Ощущение времени тоже исчезло, до странности резко и быстро прервался внутренний ритм, сбились часы, которые внутри меня отсчитывали секунды. До чего же все в мире связано!
Я не понимал, сколько вот так бестолково маюсь, делаю шаг, снова шаг, отступаю, не понимаю, что происходит, ничего не чувствую.
Я старался сохранять присутствие духа, однако какая-то часть меня будто бы отчаянно звала на помощь, желая ощутить хоть что-то.
Я падал, но не чувствовал самого падения, а когда меня поднимали, я не чувствовал прикосновений, только изменение положения тела в пространстве. И тогда эта маленькая, беззащитная часть меня начинала паниковать еще сильнее.
Я почти мог услышать ее голос, потому что я не слышал ничего другого.
А потом в моем мире что-то появилось. Нечто живое и знакомое так долго.

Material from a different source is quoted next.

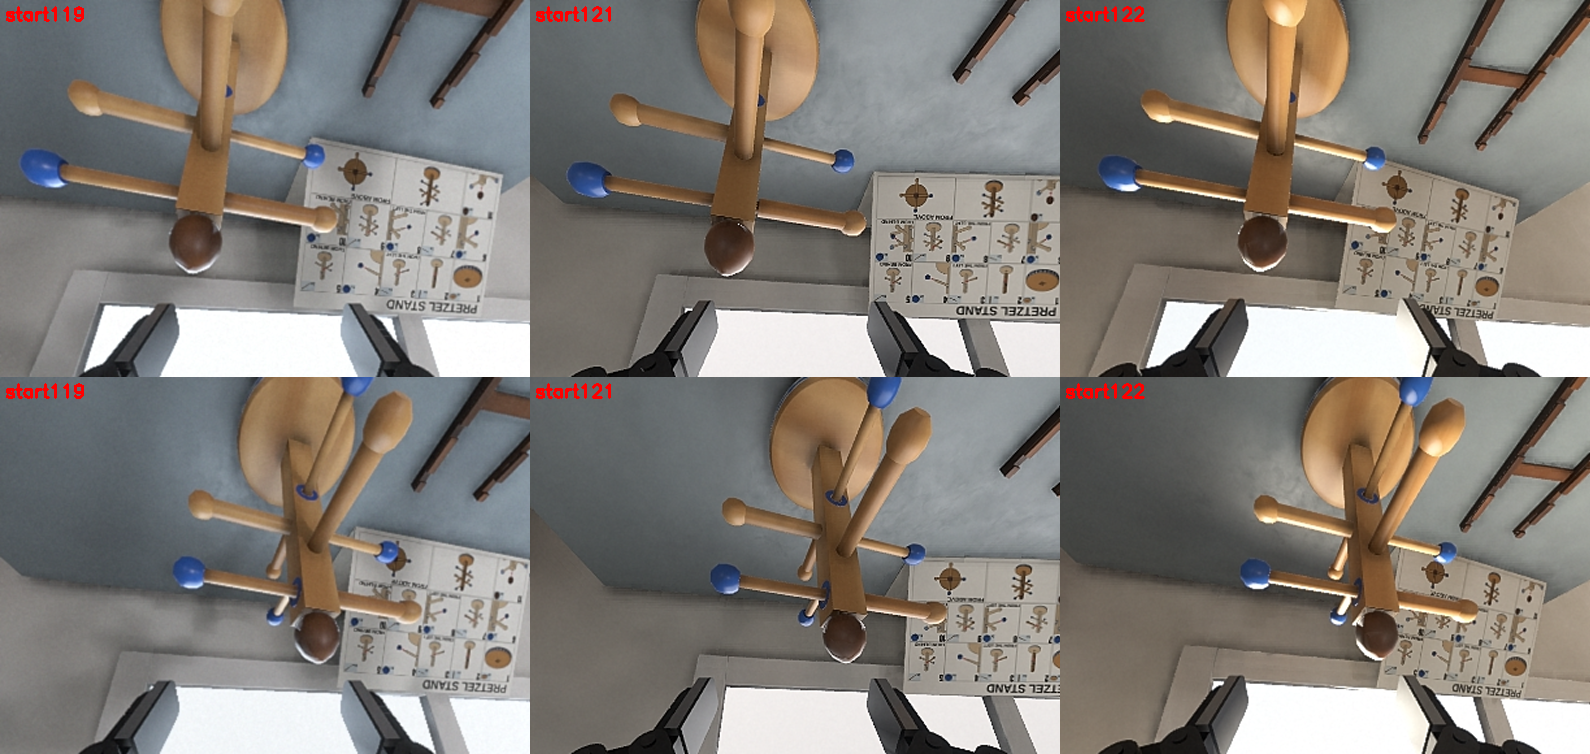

Я не знаю, как это объяснить, человеческий язык, как мне кажется, пока недостаточно приспособлен для описания подобных вещей. Наверное, в червивые времена были свои, особенные слова или выражения, но их я не знаю.
Я не видел его. Не слышал. Не чувствовал. Не ощущал запах.
Но он был рядом со мной, был, и это мне стало понятно, однако не на рациональном уровне: я ничем не мог подкрепить свои подозрения.
И на то, что называют интуицией, это тоже не было похоже – интуиция зарождается внутри, а его присутствие я воспринимал как бы извне.
Я знал, что он крутится вокруг меня, то там, то здесь, знал, что ему смешно.
Я знал о нем все.
Наверное, я не смогу объяснить правильно, и мои попытки обречены на провал. Но я скажу так: он словно сам был чувством, и у этого чувства было имя – Боря.
Я не угадал, нет, я знал. Я знал, как знает о приближении самолета радар.
У радара нет никаких чувств, присущих живому существу.
Но у него есть чувствительность, и у меня была эта чувствительность.
В конце концов я поймал его. Я не ощущал прикосновений, собственной хватки, но я ощутил его: секундное беспокойство, потом ему снова стало весело, потом короткое торжество – его очередь, он всем покажет.
Я сказал:
– Боря!
Но не услышал собственного голоса и не почувствовал движения воздуха во рту.
И все равно я уже знал, что в пустоте не один.
Когда с меня сняли браслет, солнце показалось мне таким слепящим.
– Я справился?
– Да, Жданов, – сказал мне Эдуард Андреевич.